The Town of Virden is gaining ground in its search for a new water source to service the community. At a public hearing in conjunction with last week’s regular Council Meeting, details of a Local Improvement Plan for the construction of a well and pipeline were outlined.
“The bottom line is that we have to find a new source of water,” said Mayor Murray Wright. “We’ve tried numerous things to try to get the arsenic out of the water we now have. We’ve met the criteria the Manitoba Government has put down at different times, but after a couple of months the arsenic levels take off again. We can’t hook up to the R.M. (of Wallace-Woodworth) as they are “maxed” right now, and their pressure will not suffice for our fire department. They just don’t have the volume that will suit the Town of Virden.”
Arsenic levels in the present water fluctuate and exceed provincial standards, which has prompted the Town to be placed under a Water Quality Advisory by Manitoba Health. Meanwhile, significant ammonia levels mean that the discharge from the water treatment plant must be sent to the wastewater treatment plant, rather than be placed into Scallion Creek. This procedure, undertaken to meet federal regulations, is now creating maintenance issues with the plant’s UV disinfection system.

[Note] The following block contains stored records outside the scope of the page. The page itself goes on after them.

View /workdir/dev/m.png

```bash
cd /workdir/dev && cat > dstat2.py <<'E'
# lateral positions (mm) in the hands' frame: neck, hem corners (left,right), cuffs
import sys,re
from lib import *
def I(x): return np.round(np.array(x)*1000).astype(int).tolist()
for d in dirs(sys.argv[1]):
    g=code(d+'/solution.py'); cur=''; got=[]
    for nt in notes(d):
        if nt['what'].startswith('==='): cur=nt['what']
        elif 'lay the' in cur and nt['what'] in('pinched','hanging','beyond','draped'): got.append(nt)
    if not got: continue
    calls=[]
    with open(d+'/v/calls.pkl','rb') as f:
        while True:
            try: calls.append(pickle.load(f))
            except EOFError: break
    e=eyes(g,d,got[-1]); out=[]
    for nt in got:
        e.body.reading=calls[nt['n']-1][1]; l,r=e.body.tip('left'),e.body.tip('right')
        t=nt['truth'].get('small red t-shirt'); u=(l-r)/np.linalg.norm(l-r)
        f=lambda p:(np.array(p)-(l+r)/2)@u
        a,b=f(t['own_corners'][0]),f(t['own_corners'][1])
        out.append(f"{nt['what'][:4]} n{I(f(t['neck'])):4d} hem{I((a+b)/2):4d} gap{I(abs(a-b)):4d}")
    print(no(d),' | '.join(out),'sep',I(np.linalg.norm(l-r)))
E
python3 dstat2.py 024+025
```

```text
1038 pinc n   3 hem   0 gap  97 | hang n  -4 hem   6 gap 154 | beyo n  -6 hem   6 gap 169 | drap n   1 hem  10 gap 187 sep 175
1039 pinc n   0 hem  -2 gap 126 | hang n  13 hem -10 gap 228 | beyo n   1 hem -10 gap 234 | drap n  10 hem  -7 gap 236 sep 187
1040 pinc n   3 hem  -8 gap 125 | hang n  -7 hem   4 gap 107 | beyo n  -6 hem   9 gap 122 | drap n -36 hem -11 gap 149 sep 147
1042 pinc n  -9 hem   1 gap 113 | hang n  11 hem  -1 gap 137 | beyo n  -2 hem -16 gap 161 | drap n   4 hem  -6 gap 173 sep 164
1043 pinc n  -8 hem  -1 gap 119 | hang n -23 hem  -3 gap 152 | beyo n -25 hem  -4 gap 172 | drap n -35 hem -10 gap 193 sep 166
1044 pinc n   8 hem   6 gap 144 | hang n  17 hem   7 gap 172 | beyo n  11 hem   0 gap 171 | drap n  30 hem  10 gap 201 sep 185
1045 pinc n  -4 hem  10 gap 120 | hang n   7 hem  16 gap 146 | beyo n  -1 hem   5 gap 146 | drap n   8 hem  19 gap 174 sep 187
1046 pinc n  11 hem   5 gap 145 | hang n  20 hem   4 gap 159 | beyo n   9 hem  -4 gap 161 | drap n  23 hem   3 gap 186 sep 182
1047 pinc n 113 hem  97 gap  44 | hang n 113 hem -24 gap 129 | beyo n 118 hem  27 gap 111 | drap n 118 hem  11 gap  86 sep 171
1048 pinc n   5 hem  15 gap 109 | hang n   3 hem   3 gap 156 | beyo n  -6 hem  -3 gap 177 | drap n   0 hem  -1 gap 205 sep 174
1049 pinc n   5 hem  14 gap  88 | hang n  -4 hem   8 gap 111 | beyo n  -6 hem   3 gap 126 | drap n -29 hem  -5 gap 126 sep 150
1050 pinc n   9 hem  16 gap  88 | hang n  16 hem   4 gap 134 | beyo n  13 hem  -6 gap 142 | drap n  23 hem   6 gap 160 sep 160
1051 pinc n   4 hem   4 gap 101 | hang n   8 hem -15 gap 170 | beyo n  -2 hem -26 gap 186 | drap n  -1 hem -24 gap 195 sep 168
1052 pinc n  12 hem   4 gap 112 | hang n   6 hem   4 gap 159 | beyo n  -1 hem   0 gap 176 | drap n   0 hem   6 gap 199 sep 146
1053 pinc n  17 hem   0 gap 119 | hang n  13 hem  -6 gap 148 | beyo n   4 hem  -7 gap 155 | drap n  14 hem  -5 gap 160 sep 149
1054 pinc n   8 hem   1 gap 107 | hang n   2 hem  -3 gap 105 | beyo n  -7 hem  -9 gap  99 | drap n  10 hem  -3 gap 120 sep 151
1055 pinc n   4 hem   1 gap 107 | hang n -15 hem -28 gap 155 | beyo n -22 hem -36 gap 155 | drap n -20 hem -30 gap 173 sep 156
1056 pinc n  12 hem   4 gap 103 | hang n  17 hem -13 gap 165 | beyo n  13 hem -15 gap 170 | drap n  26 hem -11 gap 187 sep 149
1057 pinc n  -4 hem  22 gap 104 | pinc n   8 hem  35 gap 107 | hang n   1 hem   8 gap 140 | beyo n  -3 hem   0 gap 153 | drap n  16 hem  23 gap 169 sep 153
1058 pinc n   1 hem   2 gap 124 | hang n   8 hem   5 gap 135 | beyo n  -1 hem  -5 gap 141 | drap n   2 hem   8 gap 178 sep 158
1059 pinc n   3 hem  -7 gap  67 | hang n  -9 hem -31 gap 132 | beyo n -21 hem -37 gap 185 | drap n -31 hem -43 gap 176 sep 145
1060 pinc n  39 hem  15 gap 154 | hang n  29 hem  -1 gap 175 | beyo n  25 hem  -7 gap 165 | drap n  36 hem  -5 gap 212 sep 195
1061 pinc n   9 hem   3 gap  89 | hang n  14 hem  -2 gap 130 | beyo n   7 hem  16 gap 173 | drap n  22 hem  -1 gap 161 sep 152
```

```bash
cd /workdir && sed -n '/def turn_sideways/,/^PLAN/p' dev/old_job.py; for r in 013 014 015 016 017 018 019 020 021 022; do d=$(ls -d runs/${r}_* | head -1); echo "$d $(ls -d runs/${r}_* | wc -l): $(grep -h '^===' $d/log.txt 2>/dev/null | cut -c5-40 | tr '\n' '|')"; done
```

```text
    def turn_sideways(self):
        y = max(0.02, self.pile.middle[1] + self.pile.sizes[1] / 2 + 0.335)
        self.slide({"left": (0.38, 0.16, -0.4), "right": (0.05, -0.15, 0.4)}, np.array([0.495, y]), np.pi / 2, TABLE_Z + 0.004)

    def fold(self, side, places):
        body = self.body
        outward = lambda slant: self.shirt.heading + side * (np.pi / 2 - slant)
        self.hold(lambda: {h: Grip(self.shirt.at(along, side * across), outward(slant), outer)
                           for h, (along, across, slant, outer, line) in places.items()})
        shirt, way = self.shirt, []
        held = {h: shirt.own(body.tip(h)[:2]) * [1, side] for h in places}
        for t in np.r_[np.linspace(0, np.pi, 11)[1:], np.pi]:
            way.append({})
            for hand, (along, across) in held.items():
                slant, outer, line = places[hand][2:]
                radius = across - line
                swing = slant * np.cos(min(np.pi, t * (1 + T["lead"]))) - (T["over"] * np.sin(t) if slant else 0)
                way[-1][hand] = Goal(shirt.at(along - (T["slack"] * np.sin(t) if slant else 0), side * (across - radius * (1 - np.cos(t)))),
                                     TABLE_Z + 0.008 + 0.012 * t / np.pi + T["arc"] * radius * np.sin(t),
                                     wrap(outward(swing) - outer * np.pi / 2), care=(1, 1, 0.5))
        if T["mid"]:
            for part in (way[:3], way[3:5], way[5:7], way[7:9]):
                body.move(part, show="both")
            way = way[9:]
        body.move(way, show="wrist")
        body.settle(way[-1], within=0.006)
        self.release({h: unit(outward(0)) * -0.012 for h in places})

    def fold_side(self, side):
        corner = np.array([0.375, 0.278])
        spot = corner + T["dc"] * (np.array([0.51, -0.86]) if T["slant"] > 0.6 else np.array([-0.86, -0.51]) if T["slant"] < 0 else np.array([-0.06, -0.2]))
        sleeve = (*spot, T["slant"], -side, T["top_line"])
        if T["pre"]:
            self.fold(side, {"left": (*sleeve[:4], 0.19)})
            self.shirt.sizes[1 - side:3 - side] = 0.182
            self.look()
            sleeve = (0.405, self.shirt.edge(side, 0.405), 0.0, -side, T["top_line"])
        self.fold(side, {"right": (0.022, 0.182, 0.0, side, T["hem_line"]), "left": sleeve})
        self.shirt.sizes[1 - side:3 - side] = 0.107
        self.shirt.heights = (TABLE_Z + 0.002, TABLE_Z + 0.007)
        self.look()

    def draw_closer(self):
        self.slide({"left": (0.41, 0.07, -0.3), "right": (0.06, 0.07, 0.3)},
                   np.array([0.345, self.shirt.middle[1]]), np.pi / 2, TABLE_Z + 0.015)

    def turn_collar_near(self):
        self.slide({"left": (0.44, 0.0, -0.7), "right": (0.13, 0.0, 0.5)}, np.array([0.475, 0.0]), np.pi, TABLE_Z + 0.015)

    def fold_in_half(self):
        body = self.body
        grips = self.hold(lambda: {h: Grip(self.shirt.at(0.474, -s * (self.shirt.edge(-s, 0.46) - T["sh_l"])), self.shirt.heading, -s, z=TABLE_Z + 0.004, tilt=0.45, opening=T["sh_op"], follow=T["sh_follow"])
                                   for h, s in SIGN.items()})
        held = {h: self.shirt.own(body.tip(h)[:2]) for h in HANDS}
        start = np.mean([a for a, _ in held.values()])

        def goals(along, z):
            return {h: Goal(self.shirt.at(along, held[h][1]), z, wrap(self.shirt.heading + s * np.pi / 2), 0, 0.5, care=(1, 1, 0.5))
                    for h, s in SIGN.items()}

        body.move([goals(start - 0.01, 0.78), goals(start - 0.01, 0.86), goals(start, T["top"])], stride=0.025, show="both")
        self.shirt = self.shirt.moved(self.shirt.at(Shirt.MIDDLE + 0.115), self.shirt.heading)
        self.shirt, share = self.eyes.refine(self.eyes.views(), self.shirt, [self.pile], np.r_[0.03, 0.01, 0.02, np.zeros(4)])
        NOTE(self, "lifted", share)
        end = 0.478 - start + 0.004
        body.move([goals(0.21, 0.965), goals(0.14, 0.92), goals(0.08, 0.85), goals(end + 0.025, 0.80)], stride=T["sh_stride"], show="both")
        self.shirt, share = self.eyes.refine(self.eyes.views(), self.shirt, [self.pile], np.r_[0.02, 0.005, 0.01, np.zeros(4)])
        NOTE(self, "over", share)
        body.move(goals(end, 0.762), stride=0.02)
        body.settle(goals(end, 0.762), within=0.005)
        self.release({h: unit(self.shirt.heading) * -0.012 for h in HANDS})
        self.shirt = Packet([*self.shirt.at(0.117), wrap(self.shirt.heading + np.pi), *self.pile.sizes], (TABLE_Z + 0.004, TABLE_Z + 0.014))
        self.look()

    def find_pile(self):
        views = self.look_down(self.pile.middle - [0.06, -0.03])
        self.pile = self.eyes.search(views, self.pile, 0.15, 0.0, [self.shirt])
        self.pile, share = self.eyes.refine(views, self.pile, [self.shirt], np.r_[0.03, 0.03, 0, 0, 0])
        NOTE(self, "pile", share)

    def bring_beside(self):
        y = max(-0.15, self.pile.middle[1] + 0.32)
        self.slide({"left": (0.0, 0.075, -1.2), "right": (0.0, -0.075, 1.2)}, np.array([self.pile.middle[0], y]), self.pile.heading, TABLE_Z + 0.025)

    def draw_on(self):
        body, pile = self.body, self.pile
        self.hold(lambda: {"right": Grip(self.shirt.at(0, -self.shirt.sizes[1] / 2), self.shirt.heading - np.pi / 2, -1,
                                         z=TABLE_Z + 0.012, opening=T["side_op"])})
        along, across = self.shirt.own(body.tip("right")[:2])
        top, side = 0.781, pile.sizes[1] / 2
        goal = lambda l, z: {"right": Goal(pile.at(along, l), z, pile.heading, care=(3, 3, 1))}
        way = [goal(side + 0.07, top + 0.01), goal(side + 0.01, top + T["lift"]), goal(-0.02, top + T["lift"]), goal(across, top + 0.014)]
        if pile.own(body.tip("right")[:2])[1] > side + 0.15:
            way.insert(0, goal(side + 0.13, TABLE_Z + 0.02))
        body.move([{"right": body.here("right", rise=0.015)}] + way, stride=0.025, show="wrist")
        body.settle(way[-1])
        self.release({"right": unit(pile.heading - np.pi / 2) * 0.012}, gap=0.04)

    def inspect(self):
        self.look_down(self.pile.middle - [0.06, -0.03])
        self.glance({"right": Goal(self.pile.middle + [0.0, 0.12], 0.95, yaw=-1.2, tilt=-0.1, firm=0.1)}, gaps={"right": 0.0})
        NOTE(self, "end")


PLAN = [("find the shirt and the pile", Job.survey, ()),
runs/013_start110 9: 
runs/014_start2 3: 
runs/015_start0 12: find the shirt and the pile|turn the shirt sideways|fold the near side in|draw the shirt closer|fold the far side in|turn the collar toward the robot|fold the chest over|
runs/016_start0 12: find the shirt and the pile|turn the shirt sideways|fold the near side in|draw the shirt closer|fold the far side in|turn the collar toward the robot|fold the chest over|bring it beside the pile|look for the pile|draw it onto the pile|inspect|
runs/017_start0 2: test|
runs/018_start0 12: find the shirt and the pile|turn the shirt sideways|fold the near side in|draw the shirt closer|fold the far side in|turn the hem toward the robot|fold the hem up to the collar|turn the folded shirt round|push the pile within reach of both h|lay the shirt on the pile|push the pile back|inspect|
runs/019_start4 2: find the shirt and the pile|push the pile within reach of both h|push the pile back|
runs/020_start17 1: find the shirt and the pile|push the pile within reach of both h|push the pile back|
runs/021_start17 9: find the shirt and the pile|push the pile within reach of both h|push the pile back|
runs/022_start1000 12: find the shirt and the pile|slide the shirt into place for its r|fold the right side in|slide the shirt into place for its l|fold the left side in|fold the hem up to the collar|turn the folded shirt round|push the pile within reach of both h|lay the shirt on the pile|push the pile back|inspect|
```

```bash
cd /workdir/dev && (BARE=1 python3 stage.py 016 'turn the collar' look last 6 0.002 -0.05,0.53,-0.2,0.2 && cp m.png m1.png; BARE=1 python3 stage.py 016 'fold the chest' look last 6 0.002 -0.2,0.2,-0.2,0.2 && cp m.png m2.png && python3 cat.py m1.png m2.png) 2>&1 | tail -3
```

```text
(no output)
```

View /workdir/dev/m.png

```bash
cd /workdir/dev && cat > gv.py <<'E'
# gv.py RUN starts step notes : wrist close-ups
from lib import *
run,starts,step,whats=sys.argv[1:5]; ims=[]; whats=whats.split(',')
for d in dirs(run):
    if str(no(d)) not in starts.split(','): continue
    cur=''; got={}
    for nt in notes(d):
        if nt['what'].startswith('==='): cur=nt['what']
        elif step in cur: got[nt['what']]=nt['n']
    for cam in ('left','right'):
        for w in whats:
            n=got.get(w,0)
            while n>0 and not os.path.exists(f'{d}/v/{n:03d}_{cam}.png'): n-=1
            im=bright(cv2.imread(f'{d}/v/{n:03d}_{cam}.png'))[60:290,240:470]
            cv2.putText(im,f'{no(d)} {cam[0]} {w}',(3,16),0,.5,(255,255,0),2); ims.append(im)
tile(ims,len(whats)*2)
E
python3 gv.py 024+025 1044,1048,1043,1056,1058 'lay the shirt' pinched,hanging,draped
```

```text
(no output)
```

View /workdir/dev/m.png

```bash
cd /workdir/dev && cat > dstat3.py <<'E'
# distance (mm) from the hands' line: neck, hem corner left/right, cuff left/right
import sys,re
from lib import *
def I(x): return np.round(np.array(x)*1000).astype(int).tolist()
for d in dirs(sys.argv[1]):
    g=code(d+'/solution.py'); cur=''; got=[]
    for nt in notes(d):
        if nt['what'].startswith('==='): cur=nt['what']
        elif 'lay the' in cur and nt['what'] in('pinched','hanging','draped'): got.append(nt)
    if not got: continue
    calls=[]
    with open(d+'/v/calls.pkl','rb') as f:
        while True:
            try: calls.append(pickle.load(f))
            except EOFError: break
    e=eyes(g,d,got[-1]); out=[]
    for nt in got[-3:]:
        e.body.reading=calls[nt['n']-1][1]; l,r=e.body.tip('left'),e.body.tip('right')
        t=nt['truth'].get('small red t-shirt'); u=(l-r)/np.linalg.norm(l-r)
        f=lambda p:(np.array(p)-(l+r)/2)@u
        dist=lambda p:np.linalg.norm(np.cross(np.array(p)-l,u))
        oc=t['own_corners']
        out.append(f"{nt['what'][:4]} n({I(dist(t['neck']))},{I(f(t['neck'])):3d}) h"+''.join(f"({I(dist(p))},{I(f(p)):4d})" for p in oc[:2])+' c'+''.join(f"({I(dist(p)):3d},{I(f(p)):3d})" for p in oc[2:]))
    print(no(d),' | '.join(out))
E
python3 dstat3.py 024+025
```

Chief Administrative Officer Rhonda Stewart explained that early testing and exploratory efforts have proven fruitful. “We’ve started the process,” she said. “The Manitoba Water Services Board has provided cost estimates and is doing design work on it. The engineering was just awarded, and there has been a lot of groundwater investigation occurring. We have a spot in the valley next to Don Sparks’ gravel pit that is looking very promising. The quality is looking promising… it’s just the quantity that they are concerned about.”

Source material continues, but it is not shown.